A Fight Within the Mind
- Cristine
- Jun 23, 2024
- 4 min read
Updated: Aug 4, 2024
J. was a 32 year-old gentleman who came into the Neuro ICU following an episode of what appeared to be seizures and increasing periods of confusion and behavioral changes. When J. first entered the unit, his diagnosis was unknown. Multiple tests were being done to rule out causes of these new convulsions that were occurring. Meanwhile, while blood tests were being processed, J. was intubated and heavily sedated as these involuntary movements would not cease at all. It got to a point where Isoflurane, a general anesthetic given via inhalation, had to be used to get his muscles to relax completely. He was in a constant state of rigidity and possessed an absent gaze that made you wonder if J.'s spirit still lied within him.
The neurologists suspected J. of having "autoimmune encephalitis". If you've watched the movie "Brain on Fire" starring Chloe Grace Moretz, this is what her character suffered from (I highly recommend watching it!). But for those that just want me to cut to the chase, it is an autoimmune condition (no shit Cristine!) in which one's own body attacks the brain (encephal-) causing its inflammation (-itis). Over the course of five days, J. was given IVIG aka intravenous immunoglobulin (seriously Cristine, what are all these terms, you're killing me!?). To simplify, he was given a mix of antibodies in a bottle in hopes that they would travel through his veins and tell his immune system to relaaaaaaaax.
Despite J.'s medical issues, it was who he was outside these hospital walls that made the team long for his recovery. He was the young father of three children, one of which was only a few months old. As the weeks went along, his hospital room filled with pictures of his kids, followed by their abstract drawings and hopeful messages for him. "Je t'aime papa" most would say. You could imagine how distraught his wife felt; having to care for three children under the age of 10 while simultaneously hoping her husband would come back to our reality. She visited as often as she could despite all the responsibilities that got put onto her plate. Will J. ever snap out of the altered universe his own mind had created? The answer we all hoped for soon became reality.
As we gradually weaned the sedatives and anaesthetics, J.'s muscles quit jerking as often as before. Although his limbs had residual stiffness, he began to regain consciousness slowly. No more gazing into the distance, he finally made eye contact. As he began understanding where he was, his cognitive ability was examined. "Squeeze my hand", "move your toes", "follow my hand with your eyes". After being deemed alert, the next step was to remove the tube that remained in his trachea. Thankfully, the extubation trial turned into a victory.
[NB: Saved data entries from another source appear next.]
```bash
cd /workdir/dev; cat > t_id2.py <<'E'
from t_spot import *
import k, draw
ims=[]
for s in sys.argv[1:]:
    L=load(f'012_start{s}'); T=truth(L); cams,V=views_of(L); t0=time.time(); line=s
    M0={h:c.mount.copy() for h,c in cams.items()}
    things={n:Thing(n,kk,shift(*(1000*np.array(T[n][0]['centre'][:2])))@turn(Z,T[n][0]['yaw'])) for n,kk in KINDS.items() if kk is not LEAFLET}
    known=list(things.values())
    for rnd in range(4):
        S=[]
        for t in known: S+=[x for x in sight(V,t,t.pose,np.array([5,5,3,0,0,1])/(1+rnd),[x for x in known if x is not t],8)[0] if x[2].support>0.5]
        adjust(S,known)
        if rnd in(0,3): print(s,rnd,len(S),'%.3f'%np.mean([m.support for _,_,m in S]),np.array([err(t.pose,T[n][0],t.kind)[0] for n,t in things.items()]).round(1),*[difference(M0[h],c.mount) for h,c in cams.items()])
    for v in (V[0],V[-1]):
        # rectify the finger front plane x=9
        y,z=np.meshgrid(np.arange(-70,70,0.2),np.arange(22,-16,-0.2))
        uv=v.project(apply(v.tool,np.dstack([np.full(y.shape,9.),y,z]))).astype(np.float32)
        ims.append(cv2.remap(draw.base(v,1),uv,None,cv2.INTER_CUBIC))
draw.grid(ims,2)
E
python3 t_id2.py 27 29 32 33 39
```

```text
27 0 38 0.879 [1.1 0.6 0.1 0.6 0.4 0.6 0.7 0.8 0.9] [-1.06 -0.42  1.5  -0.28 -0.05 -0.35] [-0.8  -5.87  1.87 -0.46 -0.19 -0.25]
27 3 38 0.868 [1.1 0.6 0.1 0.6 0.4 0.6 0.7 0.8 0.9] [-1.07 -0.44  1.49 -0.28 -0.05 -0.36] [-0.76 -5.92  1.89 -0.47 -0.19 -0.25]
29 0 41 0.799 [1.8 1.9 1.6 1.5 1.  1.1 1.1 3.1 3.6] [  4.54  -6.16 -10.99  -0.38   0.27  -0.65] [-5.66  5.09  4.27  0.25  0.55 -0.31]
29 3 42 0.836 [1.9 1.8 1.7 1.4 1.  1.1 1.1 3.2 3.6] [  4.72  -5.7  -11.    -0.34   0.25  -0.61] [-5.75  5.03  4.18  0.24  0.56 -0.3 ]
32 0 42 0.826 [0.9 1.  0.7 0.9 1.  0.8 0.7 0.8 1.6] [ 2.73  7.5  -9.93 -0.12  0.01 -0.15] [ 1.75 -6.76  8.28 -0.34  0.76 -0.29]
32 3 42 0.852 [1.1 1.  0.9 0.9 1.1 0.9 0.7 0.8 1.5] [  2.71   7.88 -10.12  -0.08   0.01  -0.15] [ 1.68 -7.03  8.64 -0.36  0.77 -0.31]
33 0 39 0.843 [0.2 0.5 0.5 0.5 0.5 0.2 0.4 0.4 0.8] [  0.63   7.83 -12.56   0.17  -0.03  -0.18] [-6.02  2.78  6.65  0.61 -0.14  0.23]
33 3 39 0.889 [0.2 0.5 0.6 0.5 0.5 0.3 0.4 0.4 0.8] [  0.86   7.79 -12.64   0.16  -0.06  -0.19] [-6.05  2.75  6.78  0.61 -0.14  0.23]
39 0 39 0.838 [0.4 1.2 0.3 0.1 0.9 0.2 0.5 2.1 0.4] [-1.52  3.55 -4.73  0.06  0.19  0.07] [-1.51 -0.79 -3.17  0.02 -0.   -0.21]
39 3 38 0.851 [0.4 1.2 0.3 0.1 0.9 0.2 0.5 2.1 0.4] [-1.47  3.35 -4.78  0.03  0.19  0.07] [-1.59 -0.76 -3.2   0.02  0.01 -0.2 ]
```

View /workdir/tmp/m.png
I remember having him as a patient on a Saturday morning. As this point in his healing journey, J. was able to eat with some assistance. Given the stiffness in his arms, it was difficult for him to grab utensils or cups and bring them to his mouth. The intensivist was Dr. A., a man with much wisdom and many MANY years of experience at our hospital. He was looked up to by many, and although at times, his methods were not as per "standard practice", his years of experience proved that ultimately, every human being progresses differently and there should not be any fear in trying something new to allow patients to return as quickly as possible to their normal capabilities. To name a quick example, Dr. A. would be the type to gladly offer water to patients with a nasogastric tube to quench their thirst. And I mean, Dr. A.'s got a point. Particularly on weekends, when the majority of occupational therapists and physiotherapists were off, it gave Dr. A. a chance to bypass the protocols and test a patient's swallowing or mobility with the nurses. For J., the moment has come to sit him up in a chair for the first time.
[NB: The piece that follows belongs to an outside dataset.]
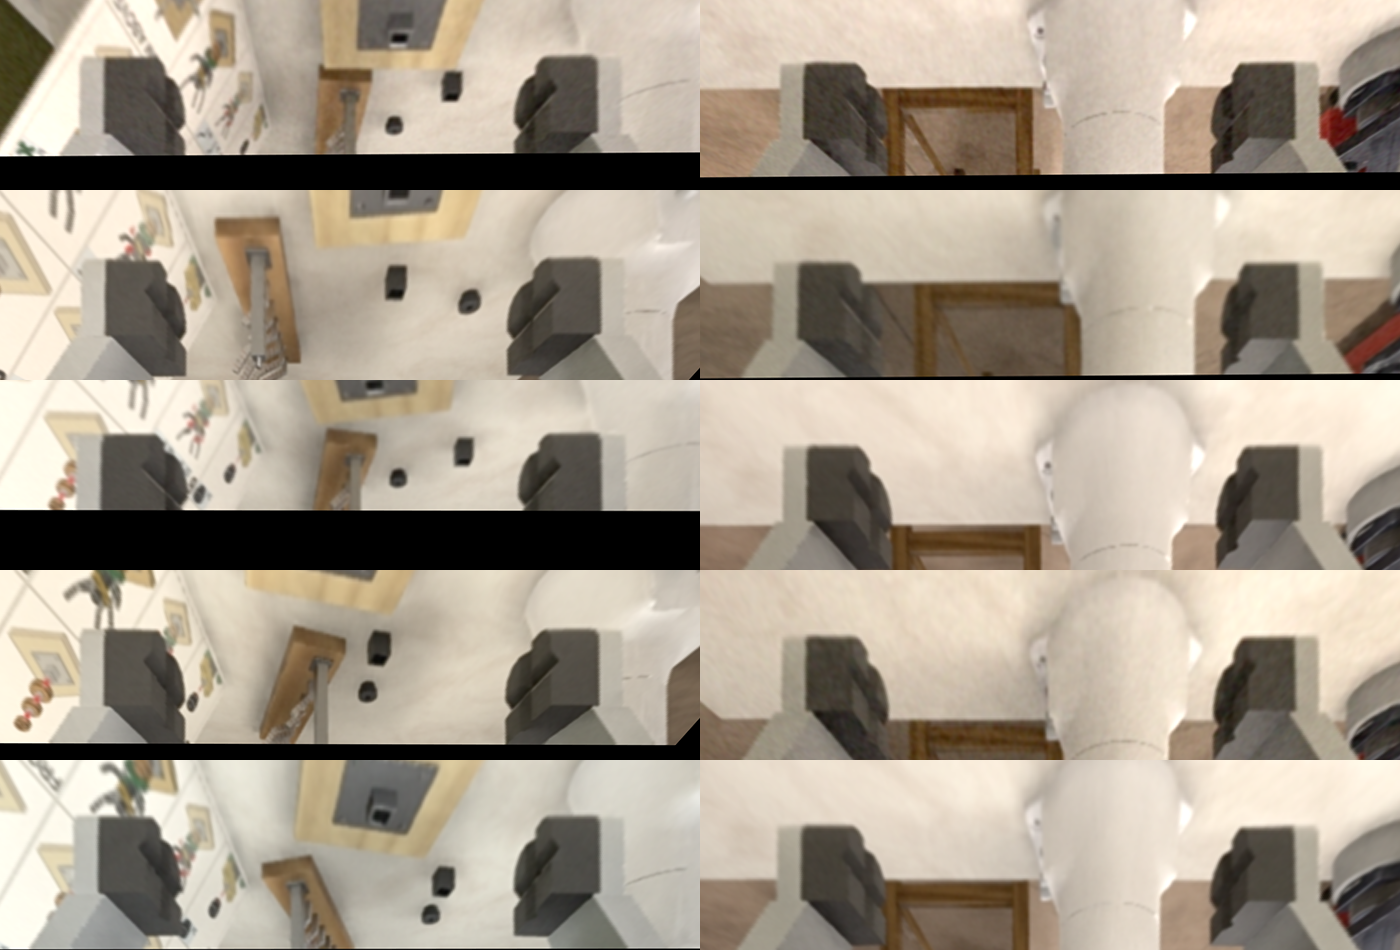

As an advocate for early mobilization due to the traumatic experience with my own mother, I make it a point to get patients up either myself or with anyone willing to help me out (unfortunately, you'd be surprised at how many people fear doing so without the presence of a physiotherapist). On that day, the objective was to get J. in a chair that would allow him to see outside the walls of his hospital room. Despite some rigidity, J. was able to get into a geriatric chair. Once the unit was less hectic, I took J. on a tour of our unit and of the hospital's healing garden. Afterwards, we parked his movable chair near the nursing station where we played music to get him doing some type of physical activity. And yes, J. put his hands in the air (as high as he could) and we waved them like he just didn't care. He also attempted to move to the beat with his shoulders and feet. As we grooved with him, J. became teary-eyed. Later, he stated to me that he did not recollect any of the events that brought him into the hospital. He did not remember the seizure-like movements. He just woke up suddenly, with a tube in his mouth, and in a place that wasn't his home.
Eventually, J. graduated from the ICU and went on to continue his recovery on the neurology ward. A couple of days later, J. paid a visit to the ICU in a wheelchair. What was jaw dropping was the fact that, when provided with a walker, he was able to take a few steps with some assistance.
Today, two years later, J. is still being followed by the neurology team. Although his diagnosis is not 100% confirmed, what is certain is that he is back to work. Although he still has sequelae from the hospitalization (hearing issues, osteoporosis and a frozen shoulder), he became the winner of the fight within his mind. J. came back to us, but more importantly to his wife and three children.